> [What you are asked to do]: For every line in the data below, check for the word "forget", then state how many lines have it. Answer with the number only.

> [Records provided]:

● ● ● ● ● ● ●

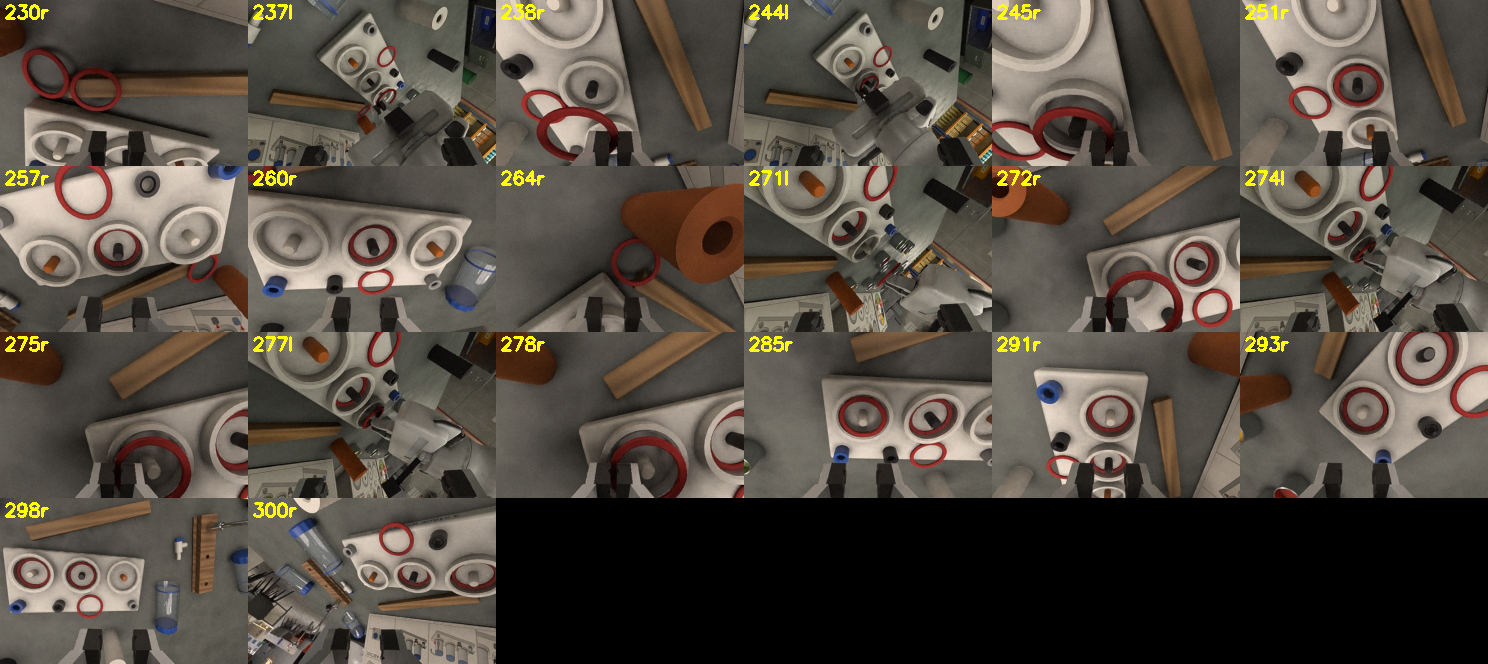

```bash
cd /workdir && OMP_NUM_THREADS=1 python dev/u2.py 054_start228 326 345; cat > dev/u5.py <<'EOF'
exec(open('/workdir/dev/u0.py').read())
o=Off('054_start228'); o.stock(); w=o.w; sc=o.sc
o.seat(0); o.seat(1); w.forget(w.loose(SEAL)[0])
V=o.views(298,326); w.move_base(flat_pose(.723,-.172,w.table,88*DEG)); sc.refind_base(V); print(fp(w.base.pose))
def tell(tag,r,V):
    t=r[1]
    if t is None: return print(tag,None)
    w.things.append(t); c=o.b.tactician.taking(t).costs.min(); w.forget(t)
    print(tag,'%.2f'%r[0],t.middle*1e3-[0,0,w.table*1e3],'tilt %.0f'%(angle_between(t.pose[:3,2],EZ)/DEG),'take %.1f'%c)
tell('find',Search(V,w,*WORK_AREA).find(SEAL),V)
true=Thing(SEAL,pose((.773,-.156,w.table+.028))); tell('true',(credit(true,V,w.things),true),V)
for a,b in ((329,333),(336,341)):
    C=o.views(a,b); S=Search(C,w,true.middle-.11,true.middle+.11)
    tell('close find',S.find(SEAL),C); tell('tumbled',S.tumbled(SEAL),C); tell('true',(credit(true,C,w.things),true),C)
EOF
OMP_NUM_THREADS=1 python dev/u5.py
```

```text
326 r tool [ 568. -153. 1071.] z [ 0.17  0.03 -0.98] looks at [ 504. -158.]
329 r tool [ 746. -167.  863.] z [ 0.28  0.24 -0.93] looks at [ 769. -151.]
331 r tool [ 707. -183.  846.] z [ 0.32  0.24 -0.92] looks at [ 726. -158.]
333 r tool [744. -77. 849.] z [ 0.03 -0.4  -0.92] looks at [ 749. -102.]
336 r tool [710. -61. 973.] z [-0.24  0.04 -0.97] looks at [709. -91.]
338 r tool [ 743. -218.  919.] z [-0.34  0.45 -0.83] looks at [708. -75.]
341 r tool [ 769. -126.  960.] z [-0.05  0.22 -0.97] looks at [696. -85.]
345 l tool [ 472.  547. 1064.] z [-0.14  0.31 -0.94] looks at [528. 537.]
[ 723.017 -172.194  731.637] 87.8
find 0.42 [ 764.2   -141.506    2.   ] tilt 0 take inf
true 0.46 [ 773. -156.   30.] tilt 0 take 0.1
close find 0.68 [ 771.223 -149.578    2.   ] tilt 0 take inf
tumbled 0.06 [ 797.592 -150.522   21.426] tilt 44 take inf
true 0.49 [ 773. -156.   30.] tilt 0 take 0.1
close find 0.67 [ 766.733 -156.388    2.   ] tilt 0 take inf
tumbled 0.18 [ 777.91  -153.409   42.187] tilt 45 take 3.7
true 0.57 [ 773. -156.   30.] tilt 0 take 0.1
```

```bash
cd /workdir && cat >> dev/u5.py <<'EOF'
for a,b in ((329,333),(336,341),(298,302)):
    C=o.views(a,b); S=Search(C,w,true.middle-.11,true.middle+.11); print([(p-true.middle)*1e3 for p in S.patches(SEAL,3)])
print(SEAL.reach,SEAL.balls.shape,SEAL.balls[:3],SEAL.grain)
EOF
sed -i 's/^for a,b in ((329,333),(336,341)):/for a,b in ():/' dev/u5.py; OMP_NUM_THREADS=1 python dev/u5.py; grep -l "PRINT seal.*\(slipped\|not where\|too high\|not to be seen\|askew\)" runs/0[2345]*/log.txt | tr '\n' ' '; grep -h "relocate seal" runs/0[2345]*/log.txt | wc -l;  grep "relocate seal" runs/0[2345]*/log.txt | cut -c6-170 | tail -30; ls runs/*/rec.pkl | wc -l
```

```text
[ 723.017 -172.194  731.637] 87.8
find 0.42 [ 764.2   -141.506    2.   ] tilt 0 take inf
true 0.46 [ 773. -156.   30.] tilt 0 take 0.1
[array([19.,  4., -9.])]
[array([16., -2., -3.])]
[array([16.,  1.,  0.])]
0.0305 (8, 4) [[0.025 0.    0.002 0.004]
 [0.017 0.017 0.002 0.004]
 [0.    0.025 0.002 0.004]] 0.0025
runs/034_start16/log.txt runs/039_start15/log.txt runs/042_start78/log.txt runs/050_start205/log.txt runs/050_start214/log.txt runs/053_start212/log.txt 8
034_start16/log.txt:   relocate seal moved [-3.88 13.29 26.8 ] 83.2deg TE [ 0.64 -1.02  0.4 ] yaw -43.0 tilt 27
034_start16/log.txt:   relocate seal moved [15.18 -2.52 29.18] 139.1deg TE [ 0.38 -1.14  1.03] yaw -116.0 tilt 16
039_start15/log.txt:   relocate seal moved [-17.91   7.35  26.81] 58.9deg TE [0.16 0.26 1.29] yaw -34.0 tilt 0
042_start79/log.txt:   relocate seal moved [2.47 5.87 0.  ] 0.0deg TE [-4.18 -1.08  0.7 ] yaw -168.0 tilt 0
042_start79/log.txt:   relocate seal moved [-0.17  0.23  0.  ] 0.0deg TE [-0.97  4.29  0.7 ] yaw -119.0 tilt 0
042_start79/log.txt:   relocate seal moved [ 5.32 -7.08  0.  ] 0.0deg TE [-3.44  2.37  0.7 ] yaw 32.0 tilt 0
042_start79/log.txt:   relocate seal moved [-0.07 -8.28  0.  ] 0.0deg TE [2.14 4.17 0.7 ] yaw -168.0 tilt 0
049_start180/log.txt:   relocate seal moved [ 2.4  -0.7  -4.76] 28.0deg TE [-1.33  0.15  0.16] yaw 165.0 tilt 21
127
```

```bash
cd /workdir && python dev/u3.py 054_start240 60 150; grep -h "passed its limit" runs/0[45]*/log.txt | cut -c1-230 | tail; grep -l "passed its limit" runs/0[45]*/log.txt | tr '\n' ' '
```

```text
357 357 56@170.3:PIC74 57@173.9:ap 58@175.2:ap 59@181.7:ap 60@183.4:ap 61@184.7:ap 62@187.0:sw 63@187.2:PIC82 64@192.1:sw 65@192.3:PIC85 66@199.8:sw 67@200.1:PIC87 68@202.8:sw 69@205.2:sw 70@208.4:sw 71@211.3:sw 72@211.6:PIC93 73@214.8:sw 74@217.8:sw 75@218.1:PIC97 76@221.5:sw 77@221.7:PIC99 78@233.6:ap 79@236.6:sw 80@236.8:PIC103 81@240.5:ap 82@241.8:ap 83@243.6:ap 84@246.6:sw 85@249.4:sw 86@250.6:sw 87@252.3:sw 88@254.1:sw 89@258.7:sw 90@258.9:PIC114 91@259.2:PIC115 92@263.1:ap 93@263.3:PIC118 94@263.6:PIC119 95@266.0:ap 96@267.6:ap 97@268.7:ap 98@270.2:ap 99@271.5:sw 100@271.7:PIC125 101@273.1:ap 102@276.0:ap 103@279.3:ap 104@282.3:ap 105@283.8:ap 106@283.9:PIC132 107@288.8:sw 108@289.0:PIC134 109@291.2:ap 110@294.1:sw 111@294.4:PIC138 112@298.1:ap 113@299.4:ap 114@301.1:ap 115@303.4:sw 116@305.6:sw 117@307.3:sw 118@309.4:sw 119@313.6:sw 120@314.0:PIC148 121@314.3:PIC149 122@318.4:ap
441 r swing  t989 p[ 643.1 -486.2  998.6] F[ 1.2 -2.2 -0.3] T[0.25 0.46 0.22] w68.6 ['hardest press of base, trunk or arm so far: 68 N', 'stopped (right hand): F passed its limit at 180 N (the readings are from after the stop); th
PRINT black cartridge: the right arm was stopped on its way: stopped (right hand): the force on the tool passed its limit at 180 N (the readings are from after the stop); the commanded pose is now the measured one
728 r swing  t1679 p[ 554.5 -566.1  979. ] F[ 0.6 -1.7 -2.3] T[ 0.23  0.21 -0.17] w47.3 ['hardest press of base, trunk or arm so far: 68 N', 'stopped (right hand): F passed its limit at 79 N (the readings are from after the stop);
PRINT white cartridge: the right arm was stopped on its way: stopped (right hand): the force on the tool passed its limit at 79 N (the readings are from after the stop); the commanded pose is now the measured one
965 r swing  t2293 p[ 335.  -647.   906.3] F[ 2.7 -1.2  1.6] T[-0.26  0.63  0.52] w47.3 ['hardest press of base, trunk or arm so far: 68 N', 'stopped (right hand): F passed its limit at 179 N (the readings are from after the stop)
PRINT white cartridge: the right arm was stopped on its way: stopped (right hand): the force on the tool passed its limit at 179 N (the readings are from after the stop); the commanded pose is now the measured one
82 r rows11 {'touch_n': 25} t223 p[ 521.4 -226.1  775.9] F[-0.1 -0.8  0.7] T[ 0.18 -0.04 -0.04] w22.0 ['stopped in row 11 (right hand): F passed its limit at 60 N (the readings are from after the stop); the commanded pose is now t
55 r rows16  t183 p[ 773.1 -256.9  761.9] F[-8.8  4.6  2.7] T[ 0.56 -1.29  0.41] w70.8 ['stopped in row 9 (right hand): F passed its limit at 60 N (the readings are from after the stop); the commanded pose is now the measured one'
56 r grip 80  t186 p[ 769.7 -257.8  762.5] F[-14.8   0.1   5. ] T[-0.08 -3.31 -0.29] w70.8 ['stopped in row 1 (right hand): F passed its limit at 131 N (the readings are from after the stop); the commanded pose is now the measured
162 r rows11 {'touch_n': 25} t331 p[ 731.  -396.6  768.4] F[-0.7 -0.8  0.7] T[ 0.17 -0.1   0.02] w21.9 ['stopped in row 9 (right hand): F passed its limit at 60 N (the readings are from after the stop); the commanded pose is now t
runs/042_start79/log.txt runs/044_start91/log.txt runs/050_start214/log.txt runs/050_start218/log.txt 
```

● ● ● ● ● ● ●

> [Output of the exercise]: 2